There are lots of good reasons to make chicken soup. If you're in a cold climate there is the weather-food imperative. If you're sick, it can cure whatever ails you, or at least helps you feel better. While it is not a replacement for modern medicine, if you've tasted excellent Jewish chicken soup, you know what I'm talking about when I say it has healing powers no doctor can replicate. If you love someone, there is no better way to demonstrate your feelings than to cook (chicken soup) for him or her. And if you adore matzo balls, chicken soup is essential to float them in, right?
I know vegetarians can cite chapter and verse on how they can do equally well on all these fronts without this magical liquid. Their dietary principles are sound and as the saying goes, "some of my best friends ...," but I'll stick with the chicken soup and make vegetable stock for other occasions.
- Vegetables - Carrot, celery, onion, and fresh parsley are essential. It's nice to add parsnip if you like a somewhat sweet undertone to the broth.
- Salt and pepper
- Bay leaf or leaves
- A big pot with a cover, preferably with a wide bottom
- A spoon or spoons for stirring
- A cutting board and knife
- Patience (not pictured)
- Extra chicken to add in at the end
- Small pasta, rice, or bits of potato
- Other herbs, such dill (I had some leftover from another recipe)
- A strainer/colander and cheesecloth if you like your soup very clear
Before You Make Chicken Soup, Keep in Mind:
The soup takes a long time to make. It should simmer for a minimum of 2 (I prefer 3) hours. So it's a great way to force yourself to stay home if you have a cold and really shouldn't go out.
This is peasant food. You don't need the most expensive chicken or the fanicest chicken parts. In fact, the soup will taste best if you include giblets (the internal organs and neck of the chicken), often found packaged in a paper sack inside a whole chicken. Whole chickens are cheaper than cut-up chicken or parts. So if you can bear to reach into the cavity of a whole chicken, pull out the giblet package and open it, you'll be rewarded by the taste of the final product and the lower cost of the chicken. If you prefer chicken parts, buy them with bones because the bones will add great flavor to the soup.

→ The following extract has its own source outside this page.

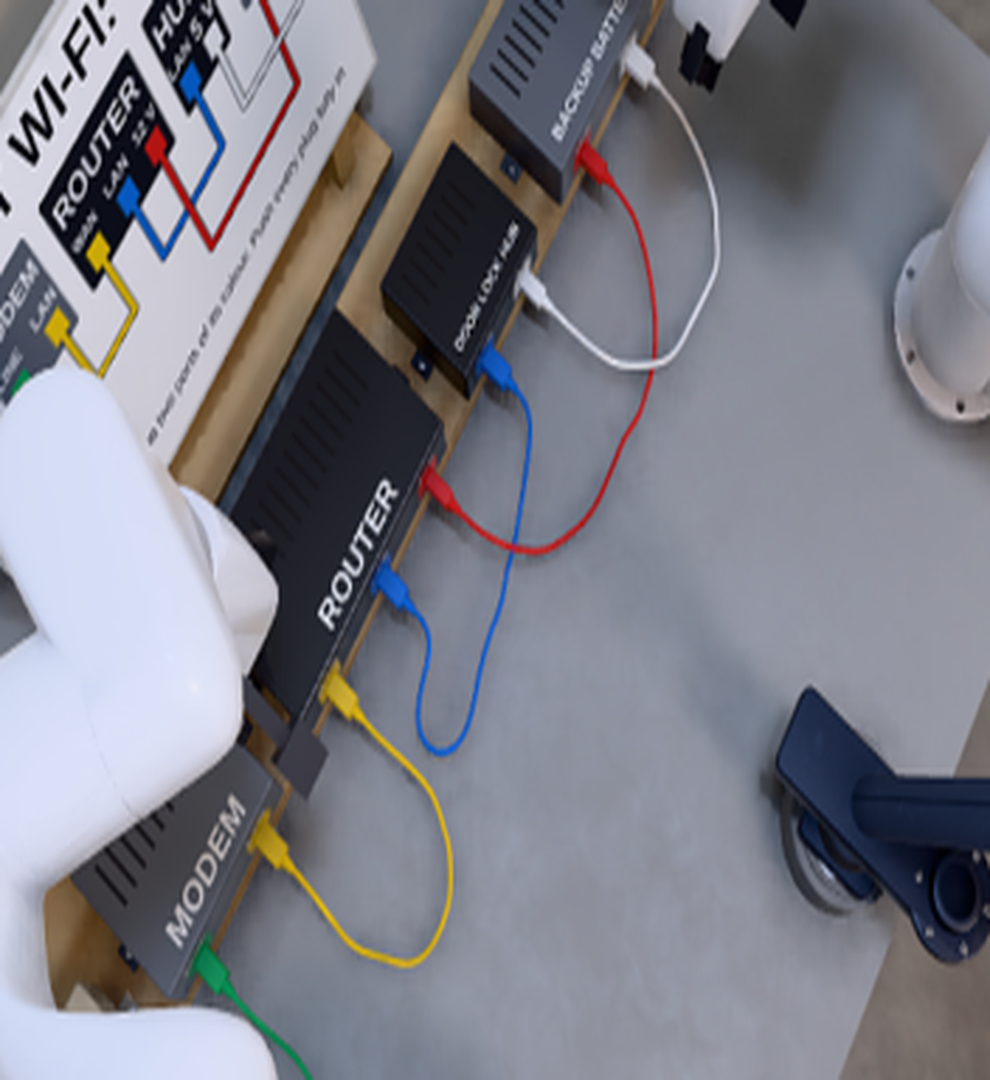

Think ahead. The chicken and vegetables will become super-soft after simmering all that time. (You'll be able to "cut" the chicken with a spoon and the vegetables will fall apart at the least provocation.) If you want chicken chunks and slightly crunchy pieces of vegetables floating in the soup, plan on leaving a bit of white meat, carrot, and celery out of the pot to cook at the last minute.